I was once given an electric iced tea maker as a gift. It seemed heretical at the time, but I got used to it, began to like the way I could easily add mint, orange peel, and other seasonal flavors into the mix, and even bought a new iced tea maker when the first one broke. My replacement broke a few months ago and I intended to replace it but haven’t gotten around to it yet. I am enjoying the stove-top process again although I had to tweak my formulas just a bit to get it right.

Growing up, the teabags in our house and at Grandmother’s were usually Lipton and occasionally Red Diamond, a tea and coffee brand based in Birmingham, or Luzianne out of New Orleans. When I was out on my own, I gravitated to Lipton and that was my iced tea brand of choice for a long time.

That all changed after Hurricane Katrina in 2005 when I heard on a television report that the Luzianne factory did not lay off any employees post-storm and, in fact, continued paying employees their full checks during the time that the operation was closed in the aftermath of the flood. I have not been able to confirm that story, but Luzianne became my iced tea brand of choice from then on. Such corporate loyalty to employees is rare these days and deserves our support.

A key to serving iced tea is to have lemon wedges and long-handled teaspoons nearby. Also, one must always have plenty of ice cubes on hand. In the days before most refrigerators had ice dispensers, I would go into friends’ kitchens and fill their ice trays upon arrival if I knew these were people who were negligent about what I consider to be the essential task of constant in-home ice production. I still keep full ice trays in the freezer in case of an emergency.
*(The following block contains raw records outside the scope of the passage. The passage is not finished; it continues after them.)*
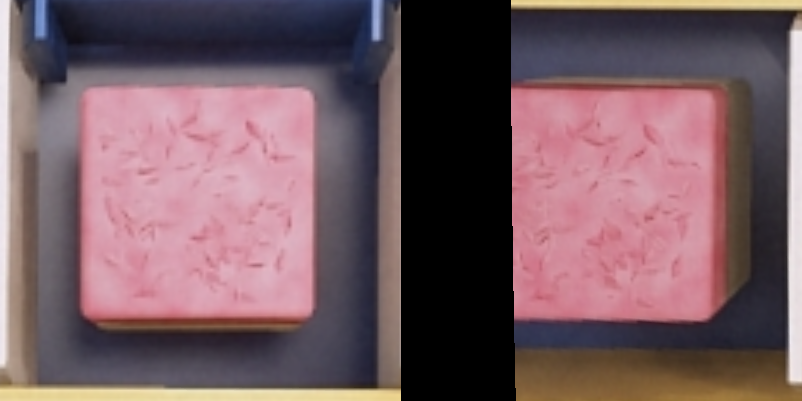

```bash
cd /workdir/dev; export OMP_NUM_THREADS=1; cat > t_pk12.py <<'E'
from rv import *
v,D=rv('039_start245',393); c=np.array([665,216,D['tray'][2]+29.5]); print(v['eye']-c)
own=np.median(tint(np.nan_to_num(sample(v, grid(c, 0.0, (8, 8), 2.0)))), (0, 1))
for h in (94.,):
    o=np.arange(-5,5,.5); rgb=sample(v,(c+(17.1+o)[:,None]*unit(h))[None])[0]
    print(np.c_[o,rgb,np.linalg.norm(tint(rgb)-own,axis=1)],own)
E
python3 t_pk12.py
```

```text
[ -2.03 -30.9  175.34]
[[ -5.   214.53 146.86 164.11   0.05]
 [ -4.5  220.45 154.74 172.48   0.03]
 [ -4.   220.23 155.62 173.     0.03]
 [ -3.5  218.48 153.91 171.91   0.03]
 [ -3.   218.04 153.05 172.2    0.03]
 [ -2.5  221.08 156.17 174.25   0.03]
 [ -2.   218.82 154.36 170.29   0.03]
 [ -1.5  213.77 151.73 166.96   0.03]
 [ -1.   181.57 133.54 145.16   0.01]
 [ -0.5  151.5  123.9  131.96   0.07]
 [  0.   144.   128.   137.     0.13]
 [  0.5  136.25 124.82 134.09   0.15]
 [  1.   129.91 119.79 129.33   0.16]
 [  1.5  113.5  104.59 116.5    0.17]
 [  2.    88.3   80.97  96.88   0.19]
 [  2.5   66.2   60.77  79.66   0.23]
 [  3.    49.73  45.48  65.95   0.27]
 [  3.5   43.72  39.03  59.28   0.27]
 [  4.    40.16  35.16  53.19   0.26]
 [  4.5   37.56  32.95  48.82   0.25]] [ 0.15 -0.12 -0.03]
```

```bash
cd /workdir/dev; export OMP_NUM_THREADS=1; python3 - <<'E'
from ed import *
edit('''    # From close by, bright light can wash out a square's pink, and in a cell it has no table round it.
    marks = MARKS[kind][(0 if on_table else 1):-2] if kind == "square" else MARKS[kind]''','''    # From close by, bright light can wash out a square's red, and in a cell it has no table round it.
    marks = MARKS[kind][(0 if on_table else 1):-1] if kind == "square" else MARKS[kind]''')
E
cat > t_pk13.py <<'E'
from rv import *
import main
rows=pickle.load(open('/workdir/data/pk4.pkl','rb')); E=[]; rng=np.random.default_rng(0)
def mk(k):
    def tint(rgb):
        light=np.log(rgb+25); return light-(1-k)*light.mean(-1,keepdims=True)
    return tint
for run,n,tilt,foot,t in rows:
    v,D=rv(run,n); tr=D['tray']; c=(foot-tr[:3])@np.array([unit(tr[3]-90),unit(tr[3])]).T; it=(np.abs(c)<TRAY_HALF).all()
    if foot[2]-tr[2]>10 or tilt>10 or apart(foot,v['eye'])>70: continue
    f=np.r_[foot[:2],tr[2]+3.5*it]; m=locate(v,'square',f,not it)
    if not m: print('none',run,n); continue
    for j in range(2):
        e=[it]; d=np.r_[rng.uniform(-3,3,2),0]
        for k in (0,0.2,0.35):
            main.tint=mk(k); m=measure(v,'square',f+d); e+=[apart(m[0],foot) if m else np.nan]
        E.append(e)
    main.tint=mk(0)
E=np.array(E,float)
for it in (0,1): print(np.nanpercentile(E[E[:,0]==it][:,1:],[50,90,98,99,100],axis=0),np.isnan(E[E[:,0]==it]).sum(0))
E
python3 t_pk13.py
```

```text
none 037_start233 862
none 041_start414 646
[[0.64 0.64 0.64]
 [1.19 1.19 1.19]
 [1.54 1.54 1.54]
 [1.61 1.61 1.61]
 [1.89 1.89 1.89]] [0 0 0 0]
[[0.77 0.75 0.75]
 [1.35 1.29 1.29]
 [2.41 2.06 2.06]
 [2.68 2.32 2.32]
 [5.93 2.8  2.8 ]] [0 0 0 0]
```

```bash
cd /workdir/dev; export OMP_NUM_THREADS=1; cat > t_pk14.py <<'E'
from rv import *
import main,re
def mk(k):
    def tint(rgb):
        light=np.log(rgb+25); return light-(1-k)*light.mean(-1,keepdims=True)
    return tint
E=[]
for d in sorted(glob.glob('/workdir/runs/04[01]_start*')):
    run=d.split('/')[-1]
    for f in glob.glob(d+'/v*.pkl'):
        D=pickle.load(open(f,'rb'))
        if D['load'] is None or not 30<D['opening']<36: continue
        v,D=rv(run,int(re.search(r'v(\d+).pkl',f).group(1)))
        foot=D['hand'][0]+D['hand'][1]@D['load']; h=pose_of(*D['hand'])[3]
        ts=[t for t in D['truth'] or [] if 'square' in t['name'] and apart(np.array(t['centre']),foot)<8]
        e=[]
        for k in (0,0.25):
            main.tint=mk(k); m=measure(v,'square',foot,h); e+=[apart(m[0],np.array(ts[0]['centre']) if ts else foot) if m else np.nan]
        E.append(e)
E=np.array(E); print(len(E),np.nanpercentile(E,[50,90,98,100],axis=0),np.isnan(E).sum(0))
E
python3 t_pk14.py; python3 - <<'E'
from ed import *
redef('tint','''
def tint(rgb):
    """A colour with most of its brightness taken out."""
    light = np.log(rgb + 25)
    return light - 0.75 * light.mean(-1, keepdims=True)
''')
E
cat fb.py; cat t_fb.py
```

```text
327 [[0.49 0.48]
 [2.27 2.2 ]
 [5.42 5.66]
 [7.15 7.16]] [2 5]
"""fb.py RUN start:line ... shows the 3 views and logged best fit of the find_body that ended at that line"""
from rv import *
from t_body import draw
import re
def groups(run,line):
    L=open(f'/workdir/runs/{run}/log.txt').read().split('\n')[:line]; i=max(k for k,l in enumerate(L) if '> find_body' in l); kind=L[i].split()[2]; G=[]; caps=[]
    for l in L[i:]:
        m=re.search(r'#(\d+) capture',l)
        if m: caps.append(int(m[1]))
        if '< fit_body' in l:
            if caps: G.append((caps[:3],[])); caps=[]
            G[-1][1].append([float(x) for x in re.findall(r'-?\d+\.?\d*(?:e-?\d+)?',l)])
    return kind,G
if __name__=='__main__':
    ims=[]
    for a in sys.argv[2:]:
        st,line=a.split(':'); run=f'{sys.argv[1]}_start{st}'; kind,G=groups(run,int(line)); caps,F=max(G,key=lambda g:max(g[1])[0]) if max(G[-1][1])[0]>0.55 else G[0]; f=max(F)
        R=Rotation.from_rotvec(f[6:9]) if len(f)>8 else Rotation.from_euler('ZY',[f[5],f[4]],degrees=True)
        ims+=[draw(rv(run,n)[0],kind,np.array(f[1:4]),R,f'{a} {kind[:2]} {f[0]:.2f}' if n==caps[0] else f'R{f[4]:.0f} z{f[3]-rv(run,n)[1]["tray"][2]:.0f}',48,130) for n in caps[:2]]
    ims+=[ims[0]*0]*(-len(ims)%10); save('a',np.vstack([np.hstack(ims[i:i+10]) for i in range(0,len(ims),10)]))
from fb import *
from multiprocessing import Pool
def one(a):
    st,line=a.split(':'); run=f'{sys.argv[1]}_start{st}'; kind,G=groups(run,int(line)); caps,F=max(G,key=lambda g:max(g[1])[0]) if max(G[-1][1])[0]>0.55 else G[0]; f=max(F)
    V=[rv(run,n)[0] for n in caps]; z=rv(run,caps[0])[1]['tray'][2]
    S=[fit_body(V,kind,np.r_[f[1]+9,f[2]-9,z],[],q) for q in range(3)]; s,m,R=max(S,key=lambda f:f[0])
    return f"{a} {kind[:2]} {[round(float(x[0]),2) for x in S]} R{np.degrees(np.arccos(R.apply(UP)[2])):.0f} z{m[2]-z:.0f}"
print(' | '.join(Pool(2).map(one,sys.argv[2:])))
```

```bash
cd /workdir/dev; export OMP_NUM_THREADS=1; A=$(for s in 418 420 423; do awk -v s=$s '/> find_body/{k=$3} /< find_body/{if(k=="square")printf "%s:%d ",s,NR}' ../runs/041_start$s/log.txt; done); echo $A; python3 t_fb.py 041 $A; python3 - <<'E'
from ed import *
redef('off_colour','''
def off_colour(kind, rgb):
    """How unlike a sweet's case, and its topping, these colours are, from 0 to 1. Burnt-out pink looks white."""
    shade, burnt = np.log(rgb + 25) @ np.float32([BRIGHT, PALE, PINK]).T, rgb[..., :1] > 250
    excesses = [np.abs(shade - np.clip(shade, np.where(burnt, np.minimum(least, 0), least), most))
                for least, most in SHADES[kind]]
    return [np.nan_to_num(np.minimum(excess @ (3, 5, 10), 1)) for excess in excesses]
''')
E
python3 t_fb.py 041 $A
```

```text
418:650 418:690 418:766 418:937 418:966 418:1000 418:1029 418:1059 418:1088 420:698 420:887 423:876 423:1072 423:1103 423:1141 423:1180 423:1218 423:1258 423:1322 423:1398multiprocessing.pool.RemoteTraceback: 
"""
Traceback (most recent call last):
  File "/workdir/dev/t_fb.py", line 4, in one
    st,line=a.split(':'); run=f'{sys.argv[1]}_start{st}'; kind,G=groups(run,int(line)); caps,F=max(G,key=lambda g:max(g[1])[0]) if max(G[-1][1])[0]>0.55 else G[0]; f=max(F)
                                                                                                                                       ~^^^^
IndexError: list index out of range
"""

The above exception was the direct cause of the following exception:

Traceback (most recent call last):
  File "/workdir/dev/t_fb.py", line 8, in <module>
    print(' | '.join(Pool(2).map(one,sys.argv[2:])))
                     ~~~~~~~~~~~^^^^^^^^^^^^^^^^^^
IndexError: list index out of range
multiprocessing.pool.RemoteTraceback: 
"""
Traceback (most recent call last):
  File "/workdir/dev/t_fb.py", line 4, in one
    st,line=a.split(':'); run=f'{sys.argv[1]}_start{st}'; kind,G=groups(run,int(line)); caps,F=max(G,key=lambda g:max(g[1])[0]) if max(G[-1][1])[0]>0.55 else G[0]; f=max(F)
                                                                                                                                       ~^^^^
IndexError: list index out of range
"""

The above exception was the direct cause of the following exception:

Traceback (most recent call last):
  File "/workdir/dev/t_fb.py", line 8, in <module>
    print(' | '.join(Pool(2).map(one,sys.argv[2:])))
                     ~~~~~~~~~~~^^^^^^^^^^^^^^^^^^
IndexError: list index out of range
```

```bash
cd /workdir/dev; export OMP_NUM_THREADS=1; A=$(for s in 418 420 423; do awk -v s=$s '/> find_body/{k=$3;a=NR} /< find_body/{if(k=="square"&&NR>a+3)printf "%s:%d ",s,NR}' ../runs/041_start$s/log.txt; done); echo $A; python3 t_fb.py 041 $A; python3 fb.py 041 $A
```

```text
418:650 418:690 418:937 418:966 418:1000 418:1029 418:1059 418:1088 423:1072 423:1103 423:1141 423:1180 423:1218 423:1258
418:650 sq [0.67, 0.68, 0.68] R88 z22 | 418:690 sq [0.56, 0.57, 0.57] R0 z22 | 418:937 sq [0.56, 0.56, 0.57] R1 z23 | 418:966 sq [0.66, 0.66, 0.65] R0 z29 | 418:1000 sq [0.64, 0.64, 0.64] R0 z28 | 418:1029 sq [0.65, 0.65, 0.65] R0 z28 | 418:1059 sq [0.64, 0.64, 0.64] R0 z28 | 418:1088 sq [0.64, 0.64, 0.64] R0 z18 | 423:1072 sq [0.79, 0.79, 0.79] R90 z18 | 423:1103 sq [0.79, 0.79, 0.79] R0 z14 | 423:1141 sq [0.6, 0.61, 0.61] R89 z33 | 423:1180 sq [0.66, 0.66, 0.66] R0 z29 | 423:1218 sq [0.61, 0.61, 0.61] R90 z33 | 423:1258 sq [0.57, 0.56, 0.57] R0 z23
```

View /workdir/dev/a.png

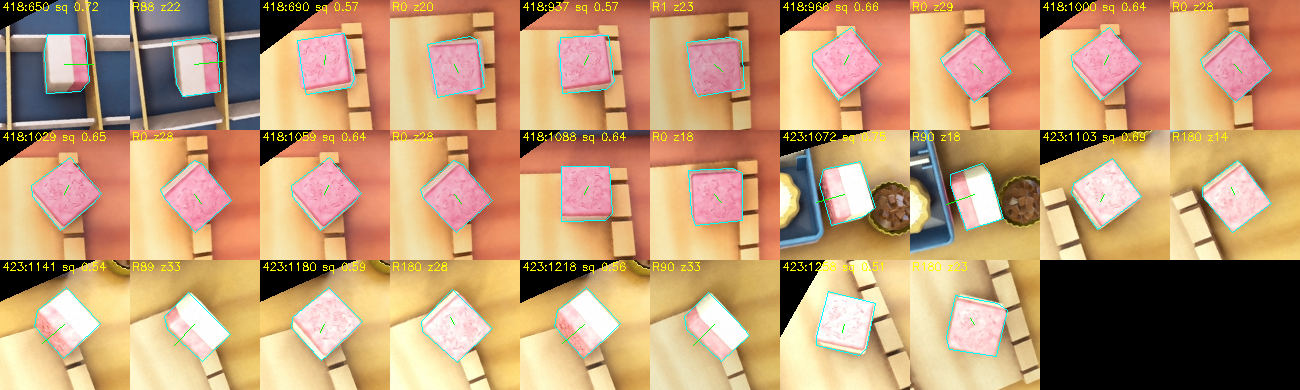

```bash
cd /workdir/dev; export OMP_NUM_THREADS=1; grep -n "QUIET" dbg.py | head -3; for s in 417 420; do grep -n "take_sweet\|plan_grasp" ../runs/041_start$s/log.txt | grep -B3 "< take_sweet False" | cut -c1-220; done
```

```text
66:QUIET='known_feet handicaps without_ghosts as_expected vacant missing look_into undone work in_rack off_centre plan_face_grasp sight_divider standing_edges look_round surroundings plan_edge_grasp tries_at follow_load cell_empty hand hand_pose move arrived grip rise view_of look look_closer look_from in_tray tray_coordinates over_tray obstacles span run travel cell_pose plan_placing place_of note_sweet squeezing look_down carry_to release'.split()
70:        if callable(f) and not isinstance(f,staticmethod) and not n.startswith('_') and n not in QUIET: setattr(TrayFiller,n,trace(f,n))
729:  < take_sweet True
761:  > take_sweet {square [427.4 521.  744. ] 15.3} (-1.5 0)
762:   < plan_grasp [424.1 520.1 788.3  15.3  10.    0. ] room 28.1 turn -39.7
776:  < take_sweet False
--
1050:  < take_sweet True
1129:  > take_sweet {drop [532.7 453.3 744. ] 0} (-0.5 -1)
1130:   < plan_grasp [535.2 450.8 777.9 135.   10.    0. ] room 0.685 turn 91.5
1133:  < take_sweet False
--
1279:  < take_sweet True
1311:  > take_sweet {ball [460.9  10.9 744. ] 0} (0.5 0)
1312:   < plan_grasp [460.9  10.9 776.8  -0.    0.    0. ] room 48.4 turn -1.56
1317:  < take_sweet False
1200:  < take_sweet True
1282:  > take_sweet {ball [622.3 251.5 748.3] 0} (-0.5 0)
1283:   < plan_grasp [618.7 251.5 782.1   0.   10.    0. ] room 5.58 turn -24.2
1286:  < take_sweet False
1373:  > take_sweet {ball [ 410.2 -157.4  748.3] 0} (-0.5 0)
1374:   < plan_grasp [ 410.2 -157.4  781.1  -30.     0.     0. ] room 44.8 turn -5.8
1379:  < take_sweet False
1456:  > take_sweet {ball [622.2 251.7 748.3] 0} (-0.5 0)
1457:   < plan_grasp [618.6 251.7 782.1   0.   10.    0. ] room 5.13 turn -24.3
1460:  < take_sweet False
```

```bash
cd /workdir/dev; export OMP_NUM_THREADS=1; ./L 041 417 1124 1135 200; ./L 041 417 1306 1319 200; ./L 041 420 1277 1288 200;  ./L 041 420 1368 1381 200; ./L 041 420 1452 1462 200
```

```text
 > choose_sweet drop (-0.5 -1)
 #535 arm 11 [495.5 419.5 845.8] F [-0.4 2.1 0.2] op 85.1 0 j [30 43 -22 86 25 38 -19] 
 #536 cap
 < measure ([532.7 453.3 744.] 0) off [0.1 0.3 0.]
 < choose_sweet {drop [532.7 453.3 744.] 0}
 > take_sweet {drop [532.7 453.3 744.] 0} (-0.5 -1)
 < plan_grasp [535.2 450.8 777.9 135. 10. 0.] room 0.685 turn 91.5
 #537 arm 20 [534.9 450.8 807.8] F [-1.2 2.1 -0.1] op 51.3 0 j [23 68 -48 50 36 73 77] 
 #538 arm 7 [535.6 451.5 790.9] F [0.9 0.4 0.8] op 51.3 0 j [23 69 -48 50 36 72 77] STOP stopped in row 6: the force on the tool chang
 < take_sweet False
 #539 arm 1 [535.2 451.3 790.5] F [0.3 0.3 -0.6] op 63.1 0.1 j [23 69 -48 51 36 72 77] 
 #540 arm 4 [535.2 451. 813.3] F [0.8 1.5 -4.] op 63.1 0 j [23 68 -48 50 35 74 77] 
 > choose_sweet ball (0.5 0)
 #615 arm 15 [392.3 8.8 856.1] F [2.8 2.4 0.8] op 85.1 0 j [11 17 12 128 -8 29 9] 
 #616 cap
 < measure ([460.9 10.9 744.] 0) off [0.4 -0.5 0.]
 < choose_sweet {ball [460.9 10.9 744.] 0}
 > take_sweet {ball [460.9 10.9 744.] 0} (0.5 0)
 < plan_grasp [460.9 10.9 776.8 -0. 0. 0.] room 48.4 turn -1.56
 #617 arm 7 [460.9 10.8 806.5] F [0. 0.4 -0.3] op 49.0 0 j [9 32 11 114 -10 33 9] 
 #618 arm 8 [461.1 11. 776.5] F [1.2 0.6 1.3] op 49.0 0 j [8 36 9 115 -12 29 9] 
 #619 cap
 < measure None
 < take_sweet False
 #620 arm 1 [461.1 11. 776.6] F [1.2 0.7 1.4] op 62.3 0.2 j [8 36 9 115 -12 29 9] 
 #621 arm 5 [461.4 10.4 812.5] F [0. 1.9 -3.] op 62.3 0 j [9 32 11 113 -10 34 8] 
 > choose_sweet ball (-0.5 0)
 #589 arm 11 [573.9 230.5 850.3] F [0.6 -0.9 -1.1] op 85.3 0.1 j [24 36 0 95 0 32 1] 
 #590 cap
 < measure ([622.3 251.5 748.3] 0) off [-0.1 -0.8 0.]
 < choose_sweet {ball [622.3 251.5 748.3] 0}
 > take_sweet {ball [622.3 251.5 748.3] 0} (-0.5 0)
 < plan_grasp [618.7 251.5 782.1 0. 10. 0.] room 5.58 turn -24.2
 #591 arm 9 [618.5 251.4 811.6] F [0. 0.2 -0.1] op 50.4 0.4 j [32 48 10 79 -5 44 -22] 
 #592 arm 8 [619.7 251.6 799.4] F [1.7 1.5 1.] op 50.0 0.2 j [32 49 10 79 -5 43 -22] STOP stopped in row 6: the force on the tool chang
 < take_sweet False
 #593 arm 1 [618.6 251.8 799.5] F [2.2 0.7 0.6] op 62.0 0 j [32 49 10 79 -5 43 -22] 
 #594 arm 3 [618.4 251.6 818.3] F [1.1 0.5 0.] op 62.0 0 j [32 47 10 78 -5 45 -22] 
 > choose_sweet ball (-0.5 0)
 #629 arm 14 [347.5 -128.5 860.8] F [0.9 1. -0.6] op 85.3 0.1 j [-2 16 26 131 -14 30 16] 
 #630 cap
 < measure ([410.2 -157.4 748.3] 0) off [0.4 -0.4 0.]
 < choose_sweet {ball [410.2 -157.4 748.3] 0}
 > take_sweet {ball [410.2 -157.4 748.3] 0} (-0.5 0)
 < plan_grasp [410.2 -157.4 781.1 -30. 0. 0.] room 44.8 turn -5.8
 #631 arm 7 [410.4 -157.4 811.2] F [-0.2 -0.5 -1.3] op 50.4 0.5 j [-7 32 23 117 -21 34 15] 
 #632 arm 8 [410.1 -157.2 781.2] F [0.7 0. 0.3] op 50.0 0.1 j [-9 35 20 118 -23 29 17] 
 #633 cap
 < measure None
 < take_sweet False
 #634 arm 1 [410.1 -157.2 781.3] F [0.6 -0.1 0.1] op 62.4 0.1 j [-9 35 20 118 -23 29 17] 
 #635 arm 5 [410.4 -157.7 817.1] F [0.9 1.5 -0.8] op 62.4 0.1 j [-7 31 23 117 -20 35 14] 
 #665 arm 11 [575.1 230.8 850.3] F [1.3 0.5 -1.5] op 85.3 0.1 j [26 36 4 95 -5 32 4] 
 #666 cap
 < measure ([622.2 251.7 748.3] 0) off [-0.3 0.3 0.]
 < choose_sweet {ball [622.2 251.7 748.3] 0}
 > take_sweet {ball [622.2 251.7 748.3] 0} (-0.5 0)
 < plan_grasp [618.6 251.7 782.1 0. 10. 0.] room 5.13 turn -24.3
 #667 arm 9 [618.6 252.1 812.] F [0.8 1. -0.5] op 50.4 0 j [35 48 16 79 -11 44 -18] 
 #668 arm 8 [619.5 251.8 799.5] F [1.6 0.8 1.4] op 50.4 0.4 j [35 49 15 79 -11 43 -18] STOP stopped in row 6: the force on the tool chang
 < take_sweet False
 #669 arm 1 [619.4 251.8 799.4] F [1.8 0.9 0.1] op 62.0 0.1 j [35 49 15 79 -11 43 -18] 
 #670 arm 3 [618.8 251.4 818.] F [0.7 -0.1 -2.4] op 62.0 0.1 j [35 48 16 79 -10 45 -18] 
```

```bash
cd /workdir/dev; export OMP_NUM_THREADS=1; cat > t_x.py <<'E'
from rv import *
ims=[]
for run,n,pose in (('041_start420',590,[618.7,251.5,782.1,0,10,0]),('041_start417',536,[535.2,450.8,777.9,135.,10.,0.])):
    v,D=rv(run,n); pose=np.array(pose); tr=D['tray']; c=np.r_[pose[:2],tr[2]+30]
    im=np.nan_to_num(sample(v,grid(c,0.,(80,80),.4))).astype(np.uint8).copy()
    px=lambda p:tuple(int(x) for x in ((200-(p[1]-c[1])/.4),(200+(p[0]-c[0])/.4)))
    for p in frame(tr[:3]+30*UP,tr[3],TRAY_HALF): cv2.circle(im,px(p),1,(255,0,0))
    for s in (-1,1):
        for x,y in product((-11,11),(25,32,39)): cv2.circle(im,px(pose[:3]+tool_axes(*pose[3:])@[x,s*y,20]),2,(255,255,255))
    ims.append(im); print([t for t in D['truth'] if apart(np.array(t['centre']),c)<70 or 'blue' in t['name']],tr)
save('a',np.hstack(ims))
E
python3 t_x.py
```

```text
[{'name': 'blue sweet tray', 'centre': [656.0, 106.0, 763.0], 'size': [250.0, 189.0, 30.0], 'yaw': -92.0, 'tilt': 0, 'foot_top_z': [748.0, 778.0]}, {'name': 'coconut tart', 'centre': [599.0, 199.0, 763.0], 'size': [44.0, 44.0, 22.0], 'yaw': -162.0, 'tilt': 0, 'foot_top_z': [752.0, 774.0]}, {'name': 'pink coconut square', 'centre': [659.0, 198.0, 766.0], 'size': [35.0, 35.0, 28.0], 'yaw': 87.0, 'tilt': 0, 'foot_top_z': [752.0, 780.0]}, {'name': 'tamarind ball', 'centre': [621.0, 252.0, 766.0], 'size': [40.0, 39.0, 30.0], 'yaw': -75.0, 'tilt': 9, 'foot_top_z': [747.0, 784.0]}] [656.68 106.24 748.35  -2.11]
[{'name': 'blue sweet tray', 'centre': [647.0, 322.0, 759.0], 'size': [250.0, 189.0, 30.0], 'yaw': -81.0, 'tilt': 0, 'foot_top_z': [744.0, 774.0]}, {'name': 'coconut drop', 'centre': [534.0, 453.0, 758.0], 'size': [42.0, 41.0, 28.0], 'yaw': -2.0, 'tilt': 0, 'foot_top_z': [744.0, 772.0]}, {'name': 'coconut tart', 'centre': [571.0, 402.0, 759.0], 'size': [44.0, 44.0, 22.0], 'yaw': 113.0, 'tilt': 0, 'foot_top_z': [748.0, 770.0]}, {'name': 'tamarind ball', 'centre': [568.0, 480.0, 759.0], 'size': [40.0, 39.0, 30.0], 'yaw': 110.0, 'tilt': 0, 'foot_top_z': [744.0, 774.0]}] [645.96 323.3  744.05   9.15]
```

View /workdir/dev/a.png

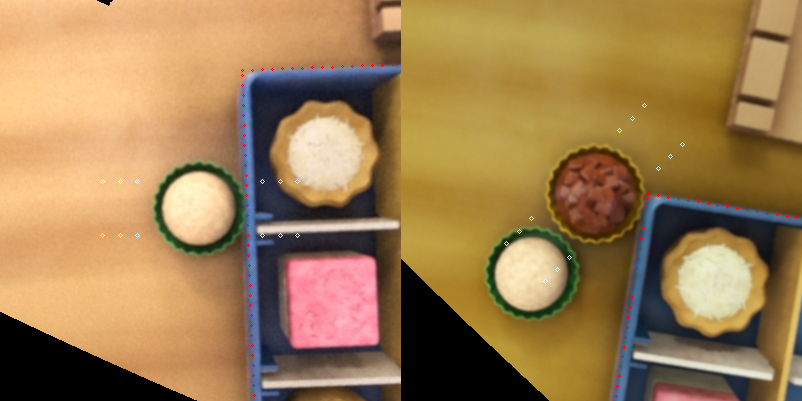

Last Christmas, friends who know my affinity for iced drinks gave me a gift of spherical ice — plastic contraptions that each produce one perfectly round and substantial circle of ice. They’re a modern miracle and a perfect gift – the ice globe is pleasing to look at, melts slowly, and just fits in an old-fashioned glass. Two will work for a tall glass of tea. At lunch on New Year’s Day, people were whipping out their phones like the paparazzi to photograph my drink with a round globe of ice sitting majestically inside.

After a brutal Winter, it’s finally Spring and warmer weather is settling in. Wherever we live or travel, we should all be able to drink our fill of iced tea without having to explain ourselves.

Back in 1989, during that same theatre tour that took me to New London, I was in a restaurant in downtown Burlington, Vermont, a few days before Christmas. The waiter asked for my drink order and I said “iced tea.” He wrote down my order and went back to the kitchen.

A few minutes later, the owner of the restaurant came out from the back and introduced himself.

“Where are you from?’ he asked.

“Alabama.”

“I’m from South Carolina,” he said. “That’s why we serve iced tea in December.” It turned out that his wait staff had instructions to inform him whenever a patron ordered iced tea during cold months. He said that was always a signal that another Southerner was in the house.